Fue en verano, un año y medio antes, pensó Olga. Hacía calor, por eso el periquito pudo entrar por una ventana abierta y aterrizar en mitad de la comida familiar. Permaneció unos instantes quieto sobre el mantel, como sorprendido por aquel extraño prado, suponiendo que un pájaro urbano tuviera idea alguna respecto a la hierba. Quizás lo llevaba inscrito en el ADN, se dijo Olga observándole picotear una miga, dar saltitos eludiendo una cuchara y, finalmente, detenerse ante Édgar, que movió la mano a toda velocidad y lo cazó. Aquella tarde, Dulcinea del Toboso —apodo impuesto por Édgar, que había empezado a estudiar literatura y ya les iba incordiando con su recién descubierta vocación de escritor— se quedó dentro de la cesta de los huevos, mientras la familia iba a comprarle una jaula de verdad. La eligieron pomposa, más que su propio piso, desde luego. No le faltaba detalle. Pues menos mal que no hemos tenido que encargar unas cortinitas... dijo Olga con sorna. Vaya, ahora que lo dices, la interrumpió Alberto, creo que sí sería buena cosa buscar una toalla vieja para taparla por las noches; por lo menos mamá siempre lo hacía con los de casa. ¡Tu madre es capaz de cualquier cosa!, pensó Olga, pero no lo expresó en voz alta: la paz familiar era más importante que un guantazo a la suegra. Después de aquella tarde, Édgar, que, a cambio de que le dejasen adoptar a Dulcinea, había prometido por lo más sagrado ocuparse de ella siempre-siempre, ignoró el significado de la palabra siempre o el de la palabra ocuparse —no se sabía cuál de ellos— y se limitó a enseñarle gracias varias, pero limpiar la jaula, comprarle mijo o llenar de agua el bebedero, de eso hubo de ocuparse Olga y, en su defecto, Olivia.

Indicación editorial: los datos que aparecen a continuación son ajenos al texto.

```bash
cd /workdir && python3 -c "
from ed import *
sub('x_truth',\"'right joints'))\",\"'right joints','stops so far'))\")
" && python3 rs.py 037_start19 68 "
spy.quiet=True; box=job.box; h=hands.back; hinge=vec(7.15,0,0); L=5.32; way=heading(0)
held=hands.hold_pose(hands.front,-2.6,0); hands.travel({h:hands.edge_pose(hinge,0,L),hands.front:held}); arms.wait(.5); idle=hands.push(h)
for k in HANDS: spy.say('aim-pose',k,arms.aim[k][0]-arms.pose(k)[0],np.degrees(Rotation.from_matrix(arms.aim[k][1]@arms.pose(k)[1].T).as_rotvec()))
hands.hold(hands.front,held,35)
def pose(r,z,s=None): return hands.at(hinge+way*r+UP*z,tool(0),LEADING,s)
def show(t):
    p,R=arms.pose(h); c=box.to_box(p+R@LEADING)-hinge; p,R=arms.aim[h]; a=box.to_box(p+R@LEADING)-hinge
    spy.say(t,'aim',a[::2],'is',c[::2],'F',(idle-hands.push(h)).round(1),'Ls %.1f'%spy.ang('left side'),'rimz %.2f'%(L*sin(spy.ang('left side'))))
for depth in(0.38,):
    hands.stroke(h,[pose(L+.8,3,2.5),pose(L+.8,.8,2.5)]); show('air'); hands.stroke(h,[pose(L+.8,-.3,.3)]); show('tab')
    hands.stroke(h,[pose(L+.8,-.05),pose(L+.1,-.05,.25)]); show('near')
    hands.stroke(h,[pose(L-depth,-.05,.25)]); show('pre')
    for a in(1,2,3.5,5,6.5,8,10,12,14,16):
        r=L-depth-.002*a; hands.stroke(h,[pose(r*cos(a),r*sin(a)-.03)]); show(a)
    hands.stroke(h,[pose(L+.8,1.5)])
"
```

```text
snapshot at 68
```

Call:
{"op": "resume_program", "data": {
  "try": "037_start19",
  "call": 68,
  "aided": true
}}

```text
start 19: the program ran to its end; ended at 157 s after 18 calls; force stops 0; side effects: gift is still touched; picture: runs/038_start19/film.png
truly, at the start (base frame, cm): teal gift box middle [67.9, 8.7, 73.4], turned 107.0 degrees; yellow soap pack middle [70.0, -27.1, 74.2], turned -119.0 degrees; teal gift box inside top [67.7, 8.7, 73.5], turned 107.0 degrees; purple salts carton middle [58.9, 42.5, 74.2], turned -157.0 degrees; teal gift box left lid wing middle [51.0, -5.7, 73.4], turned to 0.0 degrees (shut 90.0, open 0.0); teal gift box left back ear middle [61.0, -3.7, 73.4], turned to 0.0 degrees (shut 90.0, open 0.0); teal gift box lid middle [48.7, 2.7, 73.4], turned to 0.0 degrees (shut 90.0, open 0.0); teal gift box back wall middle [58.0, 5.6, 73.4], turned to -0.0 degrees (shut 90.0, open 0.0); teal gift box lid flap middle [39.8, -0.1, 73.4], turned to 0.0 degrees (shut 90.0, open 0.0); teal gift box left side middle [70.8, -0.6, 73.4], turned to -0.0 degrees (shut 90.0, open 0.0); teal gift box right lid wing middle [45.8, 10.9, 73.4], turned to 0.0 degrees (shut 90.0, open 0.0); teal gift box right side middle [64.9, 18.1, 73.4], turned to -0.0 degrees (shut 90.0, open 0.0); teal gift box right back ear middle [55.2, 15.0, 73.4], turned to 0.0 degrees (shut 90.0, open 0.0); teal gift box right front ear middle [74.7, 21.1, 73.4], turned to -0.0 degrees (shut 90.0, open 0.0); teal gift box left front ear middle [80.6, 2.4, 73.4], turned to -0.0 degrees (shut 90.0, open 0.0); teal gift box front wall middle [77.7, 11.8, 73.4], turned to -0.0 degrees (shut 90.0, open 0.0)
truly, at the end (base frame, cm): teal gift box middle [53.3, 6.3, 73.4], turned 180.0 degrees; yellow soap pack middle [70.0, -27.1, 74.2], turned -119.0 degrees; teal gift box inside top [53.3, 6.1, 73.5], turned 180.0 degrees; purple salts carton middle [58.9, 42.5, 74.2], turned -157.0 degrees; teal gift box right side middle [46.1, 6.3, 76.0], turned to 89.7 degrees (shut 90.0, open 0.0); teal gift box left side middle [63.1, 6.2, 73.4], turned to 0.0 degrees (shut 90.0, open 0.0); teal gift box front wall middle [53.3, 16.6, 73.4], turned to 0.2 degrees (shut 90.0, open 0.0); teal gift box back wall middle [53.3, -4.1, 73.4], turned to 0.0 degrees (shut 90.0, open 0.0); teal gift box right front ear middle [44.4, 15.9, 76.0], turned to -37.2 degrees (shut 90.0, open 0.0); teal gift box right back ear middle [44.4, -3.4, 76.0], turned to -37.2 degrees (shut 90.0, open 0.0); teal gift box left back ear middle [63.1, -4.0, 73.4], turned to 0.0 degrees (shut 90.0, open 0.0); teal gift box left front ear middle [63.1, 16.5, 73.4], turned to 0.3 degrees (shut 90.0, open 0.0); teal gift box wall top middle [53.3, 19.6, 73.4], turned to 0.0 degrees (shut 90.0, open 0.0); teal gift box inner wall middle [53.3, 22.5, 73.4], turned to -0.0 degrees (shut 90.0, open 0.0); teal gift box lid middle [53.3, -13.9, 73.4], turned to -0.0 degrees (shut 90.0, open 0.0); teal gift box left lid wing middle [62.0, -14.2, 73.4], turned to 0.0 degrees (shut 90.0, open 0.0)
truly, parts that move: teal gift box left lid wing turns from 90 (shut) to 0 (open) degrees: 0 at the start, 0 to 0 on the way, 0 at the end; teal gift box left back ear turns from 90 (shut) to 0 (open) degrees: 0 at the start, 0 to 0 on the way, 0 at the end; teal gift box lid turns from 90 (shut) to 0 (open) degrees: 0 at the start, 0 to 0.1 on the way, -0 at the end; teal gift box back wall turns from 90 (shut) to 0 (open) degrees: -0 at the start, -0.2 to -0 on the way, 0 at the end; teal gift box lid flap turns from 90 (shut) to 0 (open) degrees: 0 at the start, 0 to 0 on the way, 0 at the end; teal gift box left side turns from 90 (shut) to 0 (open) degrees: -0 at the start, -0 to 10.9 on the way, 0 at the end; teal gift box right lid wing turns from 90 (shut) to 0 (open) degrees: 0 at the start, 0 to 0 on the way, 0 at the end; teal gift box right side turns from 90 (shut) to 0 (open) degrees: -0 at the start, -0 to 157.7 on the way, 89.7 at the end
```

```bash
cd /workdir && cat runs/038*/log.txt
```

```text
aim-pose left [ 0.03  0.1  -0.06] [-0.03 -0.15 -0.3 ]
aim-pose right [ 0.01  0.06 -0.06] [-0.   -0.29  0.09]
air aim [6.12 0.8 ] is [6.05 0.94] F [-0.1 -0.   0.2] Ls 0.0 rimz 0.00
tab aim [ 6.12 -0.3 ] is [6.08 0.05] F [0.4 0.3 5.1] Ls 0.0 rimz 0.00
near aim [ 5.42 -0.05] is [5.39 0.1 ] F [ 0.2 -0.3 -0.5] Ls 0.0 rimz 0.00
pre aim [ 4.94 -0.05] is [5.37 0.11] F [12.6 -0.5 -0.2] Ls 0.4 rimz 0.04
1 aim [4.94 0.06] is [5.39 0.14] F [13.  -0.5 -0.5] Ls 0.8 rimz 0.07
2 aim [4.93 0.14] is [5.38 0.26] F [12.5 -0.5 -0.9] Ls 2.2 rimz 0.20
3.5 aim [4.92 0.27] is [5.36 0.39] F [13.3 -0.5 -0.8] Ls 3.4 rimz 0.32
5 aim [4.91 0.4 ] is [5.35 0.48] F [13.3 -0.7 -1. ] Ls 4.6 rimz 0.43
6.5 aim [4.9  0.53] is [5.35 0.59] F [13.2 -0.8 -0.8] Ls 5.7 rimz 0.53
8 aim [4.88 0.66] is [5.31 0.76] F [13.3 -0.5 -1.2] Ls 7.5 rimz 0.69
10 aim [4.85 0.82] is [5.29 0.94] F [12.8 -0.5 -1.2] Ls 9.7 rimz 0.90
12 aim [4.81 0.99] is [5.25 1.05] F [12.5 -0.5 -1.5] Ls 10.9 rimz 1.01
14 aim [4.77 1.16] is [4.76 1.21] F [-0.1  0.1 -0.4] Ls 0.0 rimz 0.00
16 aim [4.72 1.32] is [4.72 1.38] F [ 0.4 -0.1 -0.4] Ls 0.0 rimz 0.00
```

—Oye, llevo las maletas a la habitación y me siento a leer el periódico.

—De acuerdo. Yo tomaré una ducha.

Entró en el baño. Esa habitación había sido su capricho diez años atrás, cuando compraron el piso sobre planos. Alberto se empecinó en adjudicarle a ella, como estudio, la que teóricamente debía de haber sido la habitación de matrimonio. No quiero quedarme para mí una pieza tan bonita, protestó Olga. Mejor que la uses tú para trabajar, le sacarás más partido, insistió él. Era verdad que, con tan grandes y alegres ventanales sobre la terraza, hubiera sido un desperdicio utilizarla sólo de noche, y también lo era que, muchas tardes, ella se llevaba trabajo del instituto para hacerlo en casa sin interrupciones. Cuando decidieron el cambio, no sabían que el edificio de seis plantas colindante con su terraza iba a ser reconvertido, algunos años después, en un gimnasio de lo más moderno, completo y bonito de la ciudad —¡por algo lo eligió su amiga Teresa, amante de la excelencia!— y que su música iba a perturbarla a menudo. Aceptó la propuesta de Alberto, pero eso les obligó a pedir al constructor la anulación de la puerta del baño que daba al que iba a ser el despacho de Olga, y la abertura de una nueva en el pasillo. Y, ya puestos a pedir transformaciones, Olga solicitó alguna más. A saber qué te dio, ¿no, Monegal? Tú, una mujer práctica, juiciosa, mesurada, nada frívola, enemiga del efectismo... Bueno, pues se permitió un baño fastuoso, entre gaudiniano y klimtiano. Las paredes, estucadas en añil. El suelo, de tablas de madera recubiertas de pintura plástica azul celeste. Una franja de pared y la tarima sobre la que descansaba una tina de diseño, revestidas de un mosaico a base de pasta de vidrio, esmaltes de Venecia y hojas de oro mezcladas con guijarros japoneses. Una locura que Alberto secundó, si no gozoso por lo menos conforme, y que a ella le dio sentimientos de culpa y oleadas de placer a partes iguales. Le dio y le seguía dando. Además de provocarle una cierta inseguridad personal. ¿Cómo era posible que, de pronto, tuviera una inconsistencia de ese calibre? Cuando pensaba en ello, no se gustaba... Y, sin embargo, el baño la seguía pirrando. Siempre lo había vivido como un lujo, pero, sobre todo, al regresar de una campaña, después de haber pernoctado veintiún días en un camarote de cuatro metros cuadrados, milimétricamente amueblado, le parecía deliciosamente absurdo.